If you have often asked yourself why a song that is not so happy in itself as the final song "For the rain it raineth every day" ends "What you want", this perhaps most bitterly angry comedy by Shakespeare, you don't get much smarter in the current production in Vienna's Kammerspiele in der Josefstadt.

After all, Maria Bill as the sad clown sings various songs beforehand, mostly in tango rhythm, mostly in Italian or Spanish.

In any case, the German versions are all printed in the program booklet for the performance.

Certainly not meant to sing along!

At least on the night of the premiere nobody dared to do that.

The director Torsten Fischer and the dramaturge Herbert Schäfer (the latter was also responsible for the stage and costumes together with Vasilis Triantafillopoulos) immediately took on a new version of the Shakespeare text and brought a rather exciting version to the rather small stage.

Of course, the basic framework remains intact.

The twin siblings Viola and Sebastian are separated in a shipwreck off the coast of legendary Illyria, washed ashore, rescued by different people and immediately involved in more or less elaborate love intrigues without knowing about each other.
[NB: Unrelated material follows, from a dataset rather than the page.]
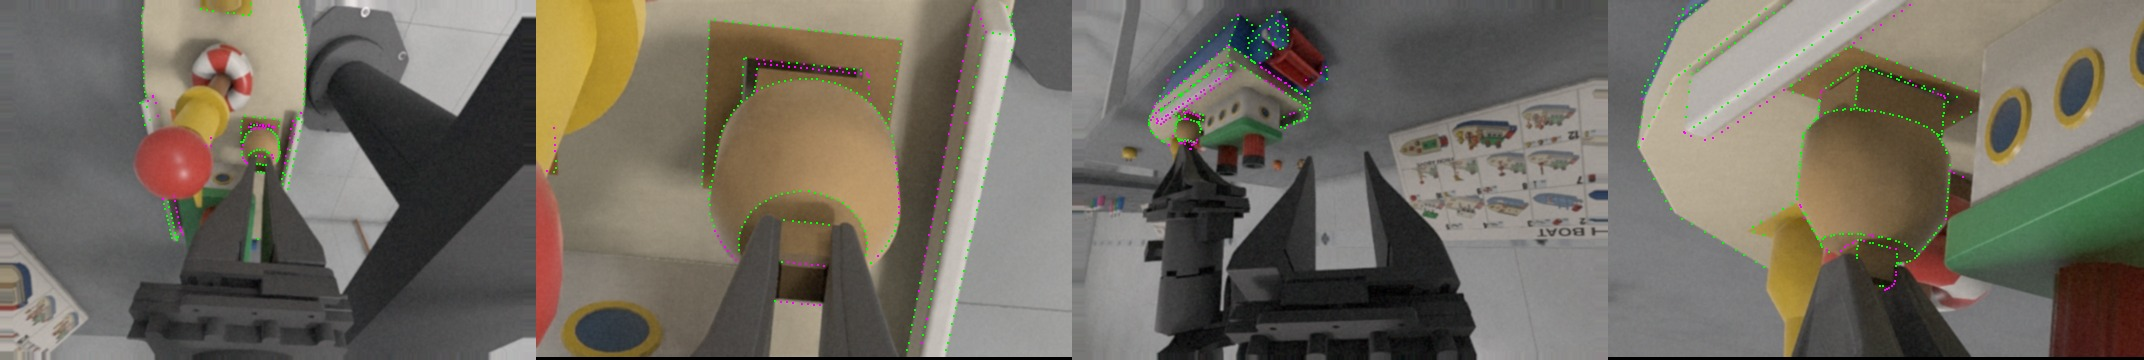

Orsino, the Duke of Illyria, has his eye on Countess Olivia, who, after heavy family losses, does not want to hear about marriage proposals.

When Viola, now called "Cesario" because she feels safer as a man in foreign lands, wants to deliver Orsino's message to Olivia, she falls in love with her.

At the same time, the Countess uncle Sir Toby, his drinking buddy Sir Andrew and her maid Maria are having fun with Malvolio, their ambitious, well, in this version: butler.

you know,

There is only one woman on board

Plays the original "Twelfe Night, Or: What you will", written around 1601 (a first performance is noted for the beginning of 1602 in the diaries of the English lawyer John Manningham) in an astonishingly cheeky way with gender roles and status clichés, fishermen and shepherds build this into the Kammerspiele even further.

As is well known, no actresses were allowed to enter the more prominent stages at that time, so men played women's roles.

Which, in Viola's case, might provide additional entertainment.

Here Maria Bill is the only woman on board, but in the role of a fool.

All other characters, male or female, are portrayed by men.

Claudius von Stolzmann, for example, plays Duke Orsino, mostly with his upper body bare, but he definitely feels attracted to "Cesario", i.e. Viola, who in turn is played by Julian Valerio Rehrl.

The situation in Olivia's house is similar - Martin Niedermair, as the countess, also becomes "Cesario", and towards the end she is married to Sebastian (of course played by Julian Valerio Rehrl).

It all works fairly well and, most gratifyingly, while highly entertaining, yes, hilariously funny at times, but never by poking fun at the confused gender roles.

gold right

And then there are the drunkards!

In the Fischer-Schäfer adaptation, they empty countless glasses, yes, whole bottles of whiskey and insult each other and everyone else rudely - they were already abusive with Shakespeare, but not quite as badly.

Allied with housemaid Maria, who has Alexander Stromer deep in his bones, whether it's vacuuming or screwing Malvolio, Robert Joseph Bartl as Sir Toby Belch and Matthias Franz Stein as Sir Andrew Aguecheek have been credited with some of the best performances of the evening.

Possibly aimed at the audience of the Kammerspiele, who are traditionally more than fifty years old, they appear as extremely convincing copies of Laurel and Hardy, right down to the voices and the bowler hats.

The ingenious highlight is the parody of a legendary dance performance by the British-American comedy duo.

For this effort alone one can wish the production many sold-out evenings.

In any case, the premiere audience thanked them with thunderous, long-lasting applause.